The moment I told myself it wasn’t a big deal to be late to that lunch at Fresco, I was subconsciously telling my brain that it was okay to say something and not do it. By arriving four minutes late, I had sacrificed my integrity and, even if it was a very small breach, that led my brain to thinking that more important breaches were also okay.

For the next 15 days, I analyzed my behavior in order to figure out if my “epiphany” had any factual basis. It had. Over the course of those two weeks, I planned half a dozen of meetings and never went through with them. I started working on a new novel and quit after 8,000 words. I arrived at work 20 minutes late, but didn’t care because my boss wasn’t in the office that day. In other words, I kept breaching my integrity in worse ways as time progressed.

After that period of self-observation, I decided to make a change. I read Dan Ariely’s “The (Honest) Truth About Dishonesty” in order to understand better why human beings lie and breach their integrities on a daily basis. I made a list of everything I had said I would do and didn’t, and I created a plan to change that.

Since then, I have consistently eaten healthier, I workout virtually every day and I’m cultivating some of the best friendships and personal relationships of my life. I’m more productive at work and at home, and I’m halfway done with my novel. In other words, by simply realizing that small breaches of integrity lead to major breaches of integrity, I forced myself to significantly improve my quality of life.
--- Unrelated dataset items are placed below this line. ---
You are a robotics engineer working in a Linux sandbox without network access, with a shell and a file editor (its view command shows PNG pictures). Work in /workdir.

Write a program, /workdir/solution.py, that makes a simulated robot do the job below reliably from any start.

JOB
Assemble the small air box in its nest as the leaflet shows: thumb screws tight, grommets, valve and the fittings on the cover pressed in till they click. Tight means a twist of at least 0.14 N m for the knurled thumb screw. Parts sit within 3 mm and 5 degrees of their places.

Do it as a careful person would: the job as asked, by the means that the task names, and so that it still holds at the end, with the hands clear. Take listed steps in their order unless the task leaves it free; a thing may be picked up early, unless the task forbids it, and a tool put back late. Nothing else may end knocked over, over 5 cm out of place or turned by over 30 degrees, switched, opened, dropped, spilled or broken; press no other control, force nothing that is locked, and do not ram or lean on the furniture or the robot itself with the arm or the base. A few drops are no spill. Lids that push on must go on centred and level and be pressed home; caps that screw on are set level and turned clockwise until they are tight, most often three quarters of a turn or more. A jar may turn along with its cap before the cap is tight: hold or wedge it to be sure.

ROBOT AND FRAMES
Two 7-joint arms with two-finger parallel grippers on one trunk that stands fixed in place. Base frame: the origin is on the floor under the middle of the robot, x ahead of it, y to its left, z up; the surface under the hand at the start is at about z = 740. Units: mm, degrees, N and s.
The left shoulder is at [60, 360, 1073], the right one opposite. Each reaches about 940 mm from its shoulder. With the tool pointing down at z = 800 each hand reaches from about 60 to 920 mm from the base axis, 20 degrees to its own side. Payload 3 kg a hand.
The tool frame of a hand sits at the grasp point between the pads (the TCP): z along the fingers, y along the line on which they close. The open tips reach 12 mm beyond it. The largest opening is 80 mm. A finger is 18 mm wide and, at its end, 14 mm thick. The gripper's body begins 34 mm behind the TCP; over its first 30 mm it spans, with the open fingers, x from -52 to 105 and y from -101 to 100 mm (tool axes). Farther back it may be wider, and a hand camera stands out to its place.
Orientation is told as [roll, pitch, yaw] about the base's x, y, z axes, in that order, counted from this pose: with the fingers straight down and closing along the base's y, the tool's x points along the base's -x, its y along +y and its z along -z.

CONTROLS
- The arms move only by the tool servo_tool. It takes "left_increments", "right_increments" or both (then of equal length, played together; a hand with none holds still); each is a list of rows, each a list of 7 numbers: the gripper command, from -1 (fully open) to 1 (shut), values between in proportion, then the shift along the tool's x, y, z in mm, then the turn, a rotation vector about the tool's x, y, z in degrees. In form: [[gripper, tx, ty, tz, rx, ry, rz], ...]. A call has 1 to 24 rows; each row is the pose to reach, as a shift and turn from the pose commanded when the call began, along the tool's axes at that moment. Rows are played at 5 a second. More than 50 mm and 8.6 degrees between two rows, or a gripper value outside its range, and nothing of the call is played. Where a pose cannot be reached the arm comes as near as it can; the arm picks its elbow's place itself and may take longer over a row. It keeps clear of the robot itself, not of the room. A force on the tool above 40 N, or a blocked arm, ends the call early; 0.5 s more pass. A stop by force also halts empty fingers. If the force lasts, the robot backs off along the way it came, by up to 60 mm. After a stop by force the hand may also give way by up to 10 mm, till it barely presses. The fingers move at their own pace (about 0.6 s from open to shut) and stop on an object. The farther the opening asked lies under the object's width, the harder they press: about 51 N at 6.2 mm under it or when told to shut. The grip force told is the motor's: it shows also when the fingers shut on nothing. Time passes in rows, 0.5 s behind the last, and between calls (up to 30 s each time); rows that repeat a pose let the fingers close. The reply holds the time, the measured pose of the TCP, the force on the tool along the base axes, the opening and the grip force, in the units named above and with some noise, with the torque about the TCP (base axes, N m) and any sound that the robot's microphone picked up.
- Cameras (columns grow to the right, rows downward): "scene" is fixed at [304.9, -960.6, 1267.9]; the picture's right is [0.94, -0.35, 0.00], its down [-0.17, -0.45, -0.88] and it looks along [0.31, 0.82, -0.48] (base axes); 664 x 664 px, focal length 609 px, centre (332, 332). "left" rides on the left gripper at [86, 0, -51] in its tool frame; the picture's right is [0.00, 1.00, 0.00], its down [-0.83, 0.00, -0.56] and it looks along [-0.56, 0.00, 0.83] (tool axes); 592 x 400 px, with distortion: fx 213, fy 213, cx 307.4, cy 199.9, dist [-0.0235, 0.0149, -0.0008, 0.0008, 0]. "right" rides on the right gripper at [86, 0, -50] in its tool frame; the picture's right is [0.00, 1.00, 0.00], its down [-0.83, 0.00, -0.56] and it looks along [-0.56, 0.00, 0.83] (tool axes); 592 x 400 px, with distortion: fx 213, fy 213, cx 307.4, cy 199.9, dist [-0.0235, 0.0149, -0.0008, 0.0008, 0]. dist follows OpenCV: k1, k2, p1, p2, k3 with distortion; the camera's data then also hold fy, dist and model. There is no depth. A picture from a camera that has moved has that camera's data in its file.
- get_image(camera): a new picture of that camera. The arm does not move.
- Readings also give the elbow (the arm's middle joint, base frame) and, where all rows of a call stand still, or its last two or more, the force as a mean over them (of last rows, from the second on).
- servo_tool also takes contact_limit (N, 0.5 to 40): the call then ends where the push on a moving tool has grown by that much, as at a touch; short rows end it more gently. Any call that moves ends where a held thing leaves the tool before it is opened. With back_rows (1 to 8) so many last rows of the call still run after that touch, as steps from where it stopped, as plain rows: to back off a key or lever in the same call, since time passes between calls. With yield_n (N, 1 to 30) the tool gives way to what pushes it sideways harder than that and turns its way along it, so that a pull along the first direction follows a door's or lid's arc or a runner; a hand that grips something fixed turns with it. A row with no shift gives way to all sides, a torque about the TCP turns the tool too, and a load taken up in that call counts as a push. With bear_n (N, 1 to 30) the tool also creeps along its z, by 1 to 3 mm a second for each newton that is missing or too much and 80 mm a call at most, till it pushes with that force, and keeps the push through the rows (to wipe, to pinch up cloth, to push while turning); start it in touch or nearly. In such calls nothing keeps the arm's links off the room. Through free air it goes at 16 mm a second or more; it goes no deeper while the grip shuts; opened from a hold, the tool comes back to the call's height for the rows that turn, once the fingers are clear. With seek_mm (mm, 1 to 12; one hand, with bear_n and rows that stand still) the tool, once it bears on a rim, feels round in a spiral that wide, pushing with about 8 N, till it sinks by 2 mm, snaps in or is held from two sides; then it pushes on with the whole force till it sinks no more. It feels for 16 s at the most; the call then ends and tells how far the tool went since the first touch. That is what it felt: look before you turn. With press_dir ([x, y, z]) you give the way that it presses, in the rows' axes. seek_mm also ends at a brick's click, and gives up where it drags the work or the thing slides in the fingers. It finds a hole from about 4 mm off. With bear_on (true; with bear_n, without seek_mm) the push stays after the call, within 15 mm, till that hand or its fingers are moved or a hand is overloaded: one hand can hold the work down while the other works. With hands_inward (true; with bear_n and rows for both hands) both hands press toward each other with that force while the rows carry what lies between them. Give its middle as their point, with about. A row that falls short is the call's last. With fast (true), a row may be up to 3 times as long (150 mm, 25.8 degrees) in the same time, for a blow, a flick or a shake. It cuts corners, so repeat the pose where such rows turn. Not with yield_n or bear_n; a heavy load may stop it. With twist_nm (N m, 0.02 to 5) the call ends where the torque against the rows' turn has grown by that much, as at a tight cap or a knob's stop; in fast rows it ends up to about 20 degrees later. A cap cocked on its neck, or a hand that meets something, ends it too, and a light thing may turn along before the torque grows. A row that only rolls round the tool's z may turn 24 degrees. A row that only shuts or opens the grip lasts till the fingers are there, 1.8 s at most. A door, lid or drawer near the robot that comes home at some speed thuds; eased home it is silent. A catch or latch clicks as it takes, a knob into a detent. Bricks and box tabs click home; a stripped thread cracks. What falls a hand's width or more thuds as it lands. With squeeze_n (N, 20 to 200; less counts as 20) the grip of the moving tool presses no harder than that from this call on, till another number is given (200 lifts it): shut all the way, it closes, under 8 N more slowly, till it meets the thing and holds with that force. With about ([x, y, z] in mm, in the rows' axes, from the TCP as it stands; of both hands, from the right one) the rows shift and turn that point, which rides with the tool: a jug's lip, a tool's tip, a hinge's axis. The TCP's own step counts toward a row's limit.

I’m not sure what would’ve happened to me if I hadn’t realized that. Maybe nothing would have changed, but maybe my lack of integrity would have led to truly significant lies and acts of dishonesty. That’s how most people become criminals or corrupt. They do one small negative thing, and their brains trick them into believing those actions are okay. That escalates and then BOOM: you are too deep into the hole.

This is not a rant, however. It’s a wake-up call. If you keep telling yourself that you will start exercising but never do, or makes fun of your habit of always being late to things, be wary. Arriving five minutes late to a friendly lunch can turn you into a compulsive liar. Or worse, a criminal mastermind.